Мартина… у нее есть гараж. Как ей повезло!
Мартина… она как Фэрра Фосетт, только без буферов. Прости, Господи. Дважды. А еще она актриса, как и Фэрра. Прошлым летом ставила спектакли у себя в гараже. Все по ним с ума сходили. Мне ужасно хочется когда-нибудь сыграть в настоящем спектакле у нее в гараже.
Она мне улыбнулась. Не может быть. Или может? Разве что стала на минутку Стиви Уандером. Нет, это она, наверное, Пердуну улыбается.
Я отодвигаюсь, пропускаю Пердуна. Щиплю его за ляжку с внутренней стороны. Он взвизгивает, как Киллер, и валится на скамью. Ма наступает мне на ногу — намертво.
— Уж погоди, сынок, дай только мессе закончиться, — угрожающе шипит она.
Она распнет меня прямо на алтаре. Так я в церкви еще никогда не расходился. А все потому, что Пердун рядом. Я из-за него такое иногда вытворяю, чего бы сам в миллион лет делать не стал. Ма никогда больше не разрешит ему сидеть с нами на службе.
— Да пребудет с вами мир Господа Нашего, — шепчет новый священник.
— Ис вами тоже, — отвечают все.
— Ступайте с миром, любите ближних и служите Господу, — говорит священник.
— Господу слава.
Вот уж действительно слава Господу, что все это закончилось.
Все кидаются к выходу. Как в кино после филима. Толкаются, чтобы поскорее выйти.
— Микки, — говорит Ма голосом, идущим из глубины, — она так говорит, когда хочет наорать, но нельзя.
— Давай иди, я с ней разберусь, — шепчу я Пердуну.
— Ой, Доннелли… — втягивает он воздух сквозь зубы.
— Знаю. — Я киваю головой так, будто мне жуть как смешно, но на самом деле начинаю про себя молиться — и на сей раз по-настоящему.

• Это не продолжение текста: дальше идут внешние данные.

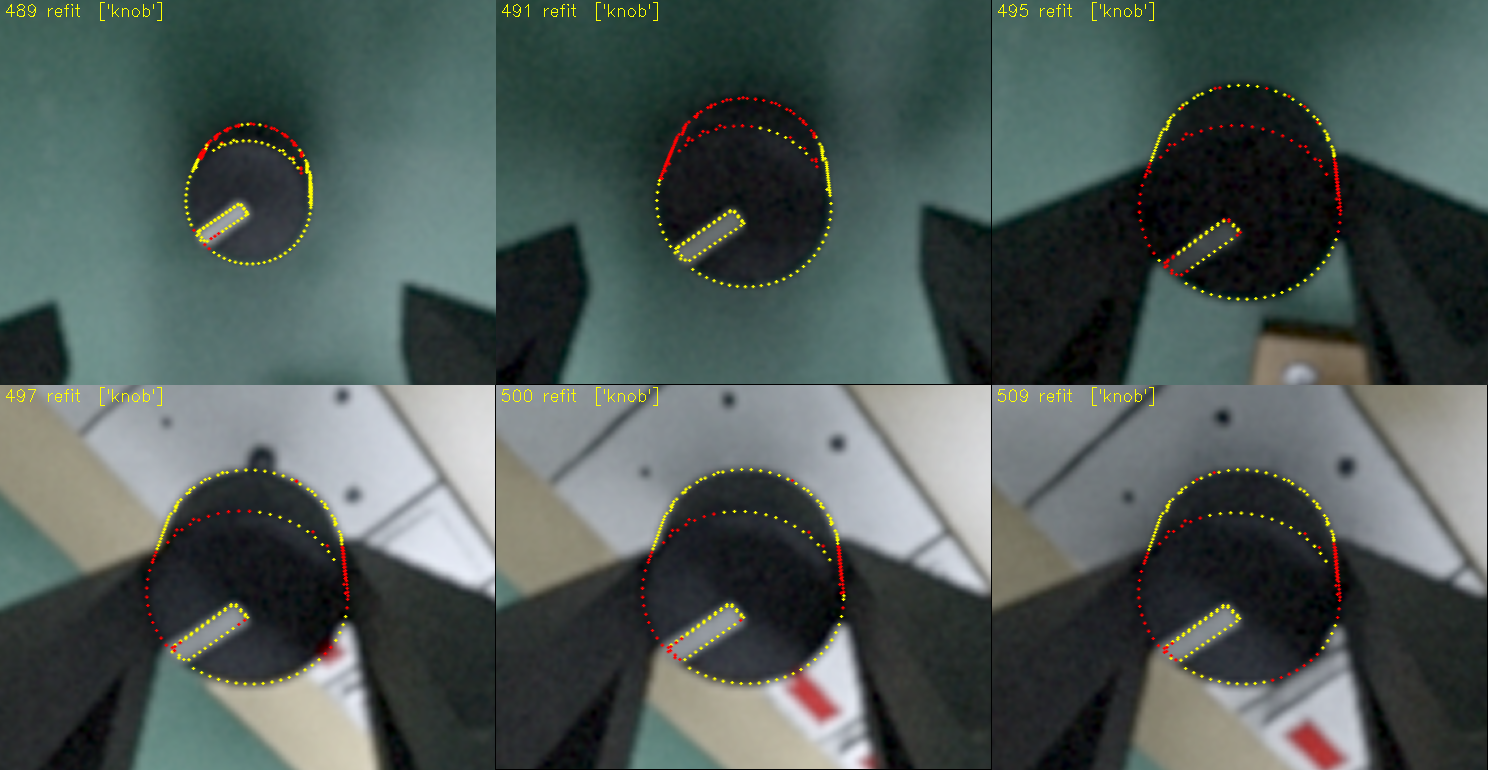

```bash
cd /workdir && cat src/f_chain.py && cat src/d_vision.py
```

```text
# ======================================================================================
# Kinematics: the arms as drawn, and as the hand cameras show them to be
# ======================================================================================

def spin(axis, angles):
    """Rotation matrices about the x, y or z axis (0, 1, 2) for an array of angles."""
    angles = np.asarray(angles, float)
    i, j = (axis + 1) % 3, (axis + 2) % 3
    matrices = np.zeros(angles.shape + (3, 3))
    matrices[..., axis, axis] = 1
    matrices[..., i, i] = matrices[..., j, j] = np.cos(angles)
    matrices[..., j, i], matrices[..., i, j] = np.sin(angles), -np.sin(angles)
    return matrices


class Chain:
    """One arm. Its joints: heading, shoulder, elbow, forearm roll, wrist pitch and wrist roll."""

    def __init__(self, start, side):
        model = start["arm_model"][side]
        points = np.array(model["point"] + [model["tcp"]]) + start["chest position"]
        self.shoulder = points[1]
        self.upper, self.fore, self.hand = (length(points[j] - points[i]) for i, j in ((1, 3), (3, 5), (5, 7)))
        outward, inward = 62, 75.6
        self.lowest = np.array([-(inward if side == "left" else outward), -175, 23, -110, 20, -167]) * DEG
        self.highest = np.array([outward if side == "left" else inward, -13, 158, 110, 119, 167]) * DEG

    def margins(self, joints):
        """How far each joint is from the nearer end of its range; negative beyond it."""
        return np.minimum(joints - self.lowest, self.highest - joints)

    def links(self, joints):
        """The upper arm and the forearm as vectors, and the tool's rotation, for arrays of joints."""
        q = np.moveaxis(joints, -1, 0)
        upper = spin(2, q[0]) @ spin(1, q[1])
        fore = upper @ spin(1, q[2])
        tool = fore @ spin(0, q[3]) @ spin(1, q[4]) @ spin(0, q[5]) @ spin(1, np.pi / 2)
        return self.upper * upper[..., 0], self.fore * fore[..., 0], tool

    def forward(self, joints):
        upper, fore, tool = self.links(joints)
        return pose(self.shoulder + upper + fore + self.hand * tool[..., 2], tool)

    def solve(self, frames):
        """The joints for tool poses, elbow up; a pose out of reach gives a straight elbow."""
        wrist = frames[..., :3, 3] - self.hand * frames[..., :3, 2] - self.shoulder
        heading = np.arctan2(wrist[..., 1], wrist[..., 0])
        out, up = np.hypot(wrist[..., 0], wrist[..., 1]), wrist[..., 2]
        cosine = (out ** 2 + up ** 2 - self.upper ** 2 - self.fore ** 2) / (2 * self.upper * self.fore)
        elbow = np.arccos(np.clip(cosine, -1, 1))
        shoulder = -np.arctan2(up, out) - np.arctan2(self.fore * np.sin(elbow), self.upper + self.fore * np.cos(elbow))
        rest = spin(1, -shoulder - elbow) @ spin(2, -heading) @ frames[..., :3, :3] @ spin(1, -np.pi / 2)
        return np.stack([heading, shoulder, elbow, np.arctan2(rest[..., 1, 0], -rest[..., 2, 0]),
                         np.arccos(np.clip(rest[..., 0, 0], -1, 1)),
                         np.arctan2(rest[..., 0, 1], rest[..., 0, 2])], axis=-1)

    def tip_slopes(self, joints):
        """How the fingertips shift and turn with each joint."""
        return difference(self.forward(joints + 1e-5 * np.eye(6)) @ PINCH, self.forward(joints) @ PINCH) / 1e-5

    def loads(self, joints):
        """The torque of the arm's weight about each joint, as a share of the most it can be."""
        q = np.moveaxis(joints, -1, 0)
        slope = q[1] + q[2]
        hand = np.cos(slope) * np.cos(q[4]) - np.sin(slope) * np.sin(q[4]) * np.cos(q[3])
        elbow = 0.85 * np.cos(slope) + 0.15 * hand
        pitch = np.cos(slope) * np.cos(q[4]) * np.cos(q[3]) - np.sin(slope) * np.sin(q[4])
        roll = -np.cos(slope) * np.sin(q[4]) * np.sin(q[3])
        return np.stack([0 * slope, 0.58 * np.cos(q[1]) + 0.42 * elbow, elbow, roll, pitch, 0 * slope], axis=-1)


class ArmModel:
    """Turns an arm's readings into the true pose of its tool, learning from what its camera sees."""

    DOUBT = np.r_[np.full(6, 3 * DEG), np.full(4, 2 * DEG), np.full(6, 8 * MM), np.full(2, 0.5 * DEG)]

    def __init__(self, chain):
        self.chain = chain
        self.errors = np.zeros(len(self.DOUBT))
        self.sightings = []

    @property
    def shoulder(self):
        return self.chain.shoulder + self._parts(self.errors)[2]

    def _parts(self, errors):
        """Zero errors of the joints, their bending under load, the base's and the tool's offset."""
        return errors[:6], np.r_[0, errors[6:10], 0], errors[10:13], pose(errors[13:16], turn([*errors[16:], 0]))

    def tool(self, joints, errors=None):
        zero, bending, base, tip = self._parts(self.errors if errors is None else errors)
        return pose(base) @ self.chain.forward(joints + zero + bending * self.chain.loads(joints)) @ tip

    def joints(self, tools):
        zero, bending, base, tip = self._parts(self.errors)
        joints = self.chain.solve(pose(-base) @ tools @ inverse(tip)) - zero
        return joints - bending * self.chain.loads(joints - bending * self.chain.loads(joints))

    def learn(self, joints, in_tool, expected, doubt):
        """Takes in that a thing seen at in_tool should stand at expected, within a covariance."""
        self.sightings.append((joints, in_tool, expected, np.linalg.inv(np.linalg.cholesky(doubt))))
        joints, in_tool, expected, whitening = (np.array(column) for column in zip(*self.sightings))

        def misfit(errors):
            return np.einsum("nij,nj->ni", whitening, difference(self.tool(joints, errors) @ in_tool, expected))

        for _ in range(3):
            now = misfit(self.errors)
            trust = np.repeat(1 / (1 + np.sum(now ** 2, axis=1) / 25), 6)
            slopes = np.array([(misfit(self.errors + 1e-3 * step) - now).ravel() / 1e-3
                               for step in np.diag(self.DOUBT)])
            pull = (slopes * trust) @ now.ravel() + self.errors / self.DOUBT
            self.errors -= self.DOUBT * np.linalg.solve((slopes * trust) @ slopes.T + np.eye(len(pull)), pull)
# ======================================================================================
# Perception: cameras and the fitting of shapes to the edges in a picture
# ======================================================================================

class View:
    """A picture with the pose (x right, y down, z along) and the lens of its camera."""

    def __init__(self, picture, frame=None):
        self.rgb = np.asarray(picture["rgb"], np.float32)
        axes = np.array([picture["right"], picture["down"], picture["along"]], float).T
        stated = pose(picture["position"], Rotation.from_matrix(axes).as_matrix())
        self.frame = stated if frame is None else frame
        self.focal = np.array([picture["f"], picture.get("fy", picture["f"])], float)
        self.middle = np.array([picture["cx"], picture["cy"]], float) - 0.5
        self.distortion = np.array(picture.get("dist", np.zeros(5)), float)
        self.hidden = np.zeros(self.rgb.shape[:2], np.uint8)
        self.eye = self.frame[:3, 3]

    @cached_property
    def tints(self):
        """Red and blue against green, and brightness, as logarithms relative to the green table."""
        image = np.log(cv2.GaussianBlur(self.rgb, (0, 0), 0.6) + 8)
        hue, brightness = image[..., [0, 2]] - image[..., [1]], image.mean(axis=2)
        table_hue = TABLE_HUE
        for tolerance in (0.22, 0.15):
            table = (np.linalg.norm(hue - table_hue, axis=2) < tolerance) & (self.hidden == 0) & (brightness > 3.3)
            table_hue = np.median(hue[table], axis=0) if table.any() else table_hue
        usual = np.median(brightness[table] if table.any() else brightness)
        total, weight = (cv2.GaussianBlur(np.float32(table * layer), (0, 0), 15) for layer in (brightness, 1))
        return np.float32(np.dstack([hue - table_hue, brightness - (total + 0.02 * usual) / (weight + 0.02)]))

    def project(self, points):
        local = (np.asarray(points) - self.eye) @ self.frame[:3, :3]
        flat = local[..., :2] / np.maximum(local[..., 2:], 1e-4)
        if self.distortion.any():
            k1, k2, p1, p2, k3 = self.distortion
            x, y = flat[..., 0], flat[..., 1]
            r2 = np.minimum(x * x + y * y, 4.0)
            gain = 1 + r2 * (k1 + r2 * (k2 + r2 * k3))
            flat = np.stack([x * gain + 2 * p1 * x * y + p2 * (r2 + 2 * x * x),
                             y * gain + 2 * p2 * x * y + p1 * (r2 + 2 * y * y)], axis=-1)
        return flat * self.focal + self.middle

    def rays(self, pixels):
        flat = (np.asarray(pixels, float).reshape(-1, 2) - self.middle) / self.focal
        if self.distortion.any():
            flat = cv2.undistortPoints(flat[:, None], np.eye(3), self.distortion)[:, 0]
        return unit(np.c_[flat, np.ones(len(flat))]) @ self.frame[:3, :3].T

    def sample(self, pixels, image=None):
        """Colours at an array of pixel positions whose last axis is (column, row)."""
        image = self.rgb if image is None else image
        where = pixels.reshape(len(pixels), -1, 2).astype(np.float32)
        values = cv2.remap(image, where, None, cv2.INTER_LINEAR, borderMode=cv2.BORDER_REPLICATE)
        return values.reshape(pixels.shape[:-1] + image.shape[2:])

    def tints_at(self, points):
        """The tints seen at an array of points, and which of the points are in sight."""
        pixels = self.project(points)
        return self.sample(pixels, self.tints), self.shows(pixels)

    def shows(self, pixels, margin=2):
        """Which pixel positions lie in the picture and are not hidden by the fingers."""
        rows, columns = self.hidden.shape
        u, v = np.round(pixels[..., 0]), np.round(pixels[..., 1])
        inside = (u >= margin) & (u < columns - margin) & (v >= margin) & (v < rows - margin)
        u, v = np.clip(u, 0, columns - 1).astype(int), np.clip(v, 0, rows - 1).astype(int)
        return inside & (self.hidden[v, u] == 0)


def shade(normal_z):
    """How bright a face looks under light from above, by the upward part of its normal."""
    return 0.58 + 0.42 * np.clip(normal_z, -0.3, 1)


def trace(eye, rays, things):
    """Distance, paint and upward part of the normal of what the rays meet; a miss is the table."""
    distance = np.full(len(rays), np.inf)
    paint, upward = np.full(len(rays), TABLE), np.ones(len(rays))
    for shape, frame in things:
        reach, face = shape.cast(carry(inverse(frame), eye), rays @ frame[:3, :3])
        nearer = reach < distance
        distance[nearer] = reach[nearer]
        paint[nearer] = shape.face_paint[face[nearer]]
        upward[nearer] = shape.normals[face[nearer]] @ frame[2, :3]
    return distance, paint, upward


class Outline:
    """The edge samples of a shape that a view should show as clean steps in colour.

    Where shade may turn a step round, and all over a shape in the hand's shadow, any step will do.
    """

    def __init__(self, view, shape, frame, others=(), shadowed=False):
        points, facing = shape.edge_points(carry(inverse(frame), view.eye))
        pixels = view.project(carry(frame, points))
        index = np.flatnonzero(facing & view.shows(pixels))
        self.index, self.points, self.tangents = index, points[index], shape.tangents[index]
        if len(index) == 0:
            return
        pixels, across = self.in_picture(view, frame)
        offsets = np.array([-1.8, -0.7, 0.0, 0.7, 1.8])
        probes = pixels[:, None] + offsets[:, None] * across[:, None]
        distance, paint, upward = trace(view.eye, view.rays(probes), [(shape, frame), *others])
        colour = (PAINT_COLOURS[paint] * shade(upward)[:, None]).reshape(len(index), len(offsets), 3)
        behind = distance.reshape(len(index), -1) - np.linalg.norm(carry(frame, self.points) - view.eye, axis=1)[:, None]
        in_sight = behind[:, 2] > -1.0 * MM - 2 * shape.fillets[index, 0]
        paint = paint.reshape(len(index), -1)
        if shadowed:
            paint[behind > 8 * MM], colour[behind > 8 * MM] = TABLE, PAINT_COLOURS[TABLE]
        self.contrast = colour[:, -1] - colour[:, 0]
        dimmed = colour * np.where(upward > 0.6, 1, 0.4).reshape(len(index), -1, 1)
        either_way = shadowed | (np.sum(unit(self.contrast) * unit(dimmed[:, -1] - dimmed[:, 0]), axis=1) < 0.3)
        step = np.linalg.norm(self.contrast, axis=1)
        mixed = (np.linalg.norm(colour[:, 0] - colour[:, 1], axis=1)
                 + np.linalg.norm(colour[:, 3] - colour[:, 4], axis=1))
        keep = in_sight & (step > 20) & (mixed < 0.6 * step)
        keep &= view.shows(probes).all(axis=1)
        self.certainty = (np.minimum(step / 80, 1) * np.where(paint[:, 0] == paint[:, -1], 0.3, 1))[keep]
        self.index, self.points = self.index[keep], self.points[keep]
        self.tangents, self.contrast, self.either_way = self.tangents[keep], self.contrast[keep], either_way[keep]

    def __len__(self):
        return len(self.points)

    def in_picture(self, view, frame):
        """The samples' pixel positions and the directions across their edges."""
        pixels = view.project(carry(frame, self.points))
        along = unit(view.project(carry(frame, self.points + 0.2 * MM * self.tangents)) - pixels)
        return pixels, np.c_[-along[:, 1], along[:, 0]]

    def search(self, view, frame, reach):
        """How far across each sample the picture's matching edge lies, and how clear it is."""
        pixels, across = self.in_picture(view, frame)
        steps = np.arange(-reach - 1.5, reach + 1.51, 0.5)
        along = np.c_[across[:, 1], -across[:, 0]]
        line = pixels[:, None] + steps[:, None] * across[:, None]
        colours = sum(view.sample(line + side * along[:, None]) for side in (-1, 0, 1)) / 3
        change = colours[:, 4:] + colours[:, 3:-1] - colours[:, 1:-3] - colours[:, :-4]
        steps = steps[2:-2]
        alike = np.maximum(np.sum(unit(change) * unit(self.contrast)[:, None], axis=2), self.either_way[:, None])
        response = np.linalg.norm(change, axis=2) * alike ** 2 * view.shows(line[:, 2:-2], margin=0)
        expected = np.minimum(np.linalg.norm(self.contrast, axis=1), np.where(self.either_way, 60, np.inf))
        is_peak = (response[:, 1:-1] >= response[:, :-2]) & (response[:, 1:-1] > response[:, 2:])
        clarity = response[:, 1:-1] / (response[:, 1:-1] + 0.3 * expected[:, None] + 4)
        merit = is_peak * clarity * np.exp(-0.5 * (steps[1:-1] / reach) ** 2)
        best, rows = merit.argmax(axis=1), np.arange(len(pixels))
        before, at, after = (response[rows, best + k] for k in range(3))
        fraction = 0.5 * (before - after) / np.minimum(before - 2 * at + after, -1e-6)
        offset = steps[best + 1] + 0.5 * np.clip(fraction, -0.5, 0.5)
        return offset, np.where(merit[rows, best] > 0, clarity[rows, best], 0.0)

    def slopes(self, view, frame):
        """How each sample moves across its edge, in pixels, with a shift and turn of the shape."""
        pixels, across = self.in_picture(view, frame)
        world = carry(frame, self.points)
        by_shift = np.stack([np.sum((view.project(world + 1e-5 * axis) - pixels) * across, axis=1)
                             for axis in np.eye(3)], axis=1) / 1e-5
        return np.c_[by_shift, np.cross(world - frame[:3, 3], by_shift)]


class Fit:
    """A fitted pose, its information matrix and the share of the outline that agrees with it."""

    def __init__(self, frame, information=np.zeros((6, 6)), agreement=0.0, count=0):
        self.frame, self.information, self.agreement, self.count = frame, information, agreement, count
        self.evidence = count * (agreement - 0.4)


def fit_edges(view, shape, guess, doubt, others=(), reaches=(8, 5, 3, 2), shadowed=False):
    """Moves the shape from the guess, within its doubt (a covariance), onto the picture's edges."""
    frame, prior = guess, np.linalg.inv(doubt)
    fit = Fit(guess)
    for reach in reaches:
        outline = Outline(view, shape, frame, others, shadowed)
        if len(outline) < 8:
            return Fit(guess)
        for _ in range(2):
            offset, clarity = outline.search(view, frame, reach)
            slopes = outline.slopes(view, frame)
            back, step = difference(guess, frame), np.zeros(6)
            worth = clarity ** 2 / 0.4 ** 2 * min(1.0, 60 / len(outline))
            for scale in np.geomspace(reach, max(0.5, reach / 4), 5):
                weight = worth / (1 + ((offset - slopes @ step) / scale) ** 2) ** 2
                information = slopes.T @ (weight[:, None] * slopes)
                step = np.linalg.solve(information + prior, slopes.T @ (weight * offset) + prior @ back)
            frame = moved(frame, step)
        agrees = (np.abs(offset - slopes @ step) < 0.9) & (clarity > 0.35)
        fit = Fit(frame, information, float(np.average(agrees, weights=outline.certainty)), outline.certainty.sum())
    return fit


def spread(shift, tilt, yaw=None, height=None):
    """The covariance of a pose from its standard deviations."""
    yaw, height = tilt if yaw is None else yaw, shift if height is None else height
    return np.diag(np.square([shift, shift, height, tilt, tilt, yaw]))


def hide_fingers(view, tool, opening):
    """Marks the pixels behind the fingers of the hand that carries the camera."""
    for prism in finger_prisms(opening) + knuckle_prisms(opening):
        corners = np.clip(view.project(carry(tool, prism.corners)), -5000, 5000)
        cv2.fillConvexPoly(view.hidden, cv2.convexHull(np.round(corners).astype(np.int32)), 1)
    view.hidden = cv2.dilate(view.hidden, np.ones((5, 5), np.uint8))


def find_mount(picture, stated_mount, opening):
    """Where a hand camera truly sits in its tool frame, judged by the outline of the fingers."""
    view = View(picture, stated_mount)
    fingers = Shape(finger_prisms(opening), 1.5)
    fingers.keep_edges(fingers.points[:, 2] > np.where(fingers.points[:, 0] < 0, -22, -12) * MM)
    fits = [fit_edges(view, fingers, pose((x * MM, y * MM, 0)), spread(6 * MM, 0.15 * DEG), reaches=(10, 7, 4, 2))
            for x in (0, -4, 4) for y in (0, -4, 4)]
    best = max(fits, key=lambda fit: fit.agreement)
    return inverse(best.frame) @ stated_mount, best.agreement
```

Пердун прибавляет шагу, я сбавляю. Ма хватает меня за руку. Я не сопротивляюсь — пусть тянет, куда хочет. Крестимся, выходим. Свет так и слепит. Меня тащат вниз по ступенькам, по тропинке, к боковому входу в церковь. Там стоит новый священник, пожимает всем руки, улыбается от уха до уха, беседует со Святошей Джо. У миссис Монтгомери, вообразите, в садике есть грот, и там представлено явление Богоматери перед Бернадеттой в Лурде.
Не может такого быть, чтобы Ма тащила меня к священнику. Я же хороший мальчик. Это Пердун во всем виноват — из-за него я вел себя, как дурак.
— Здрасьте, святой отец, — говорит Ма и почтительно кланяется, будто перед ней сама королева. — Скажите, вы не могли бы сказать моему сынишке пару слов? Нынче на службе он вел себя просто позорно.
И смотрит на меня: я ж тебе говорила, что сделаю это!
— Миссис Доннелли, не так ли? — спрашивает он.
— Она самая, святой отец.
Ма сама не своя от счастья, что он ее помнит. Все, я пропал. Теперь, если он велит ей тыкать мне иголку в глаз, пока не запою «Славься, о Патрик Святой!», она на это спросит только: «В один глаз, святой отец, или в оба?»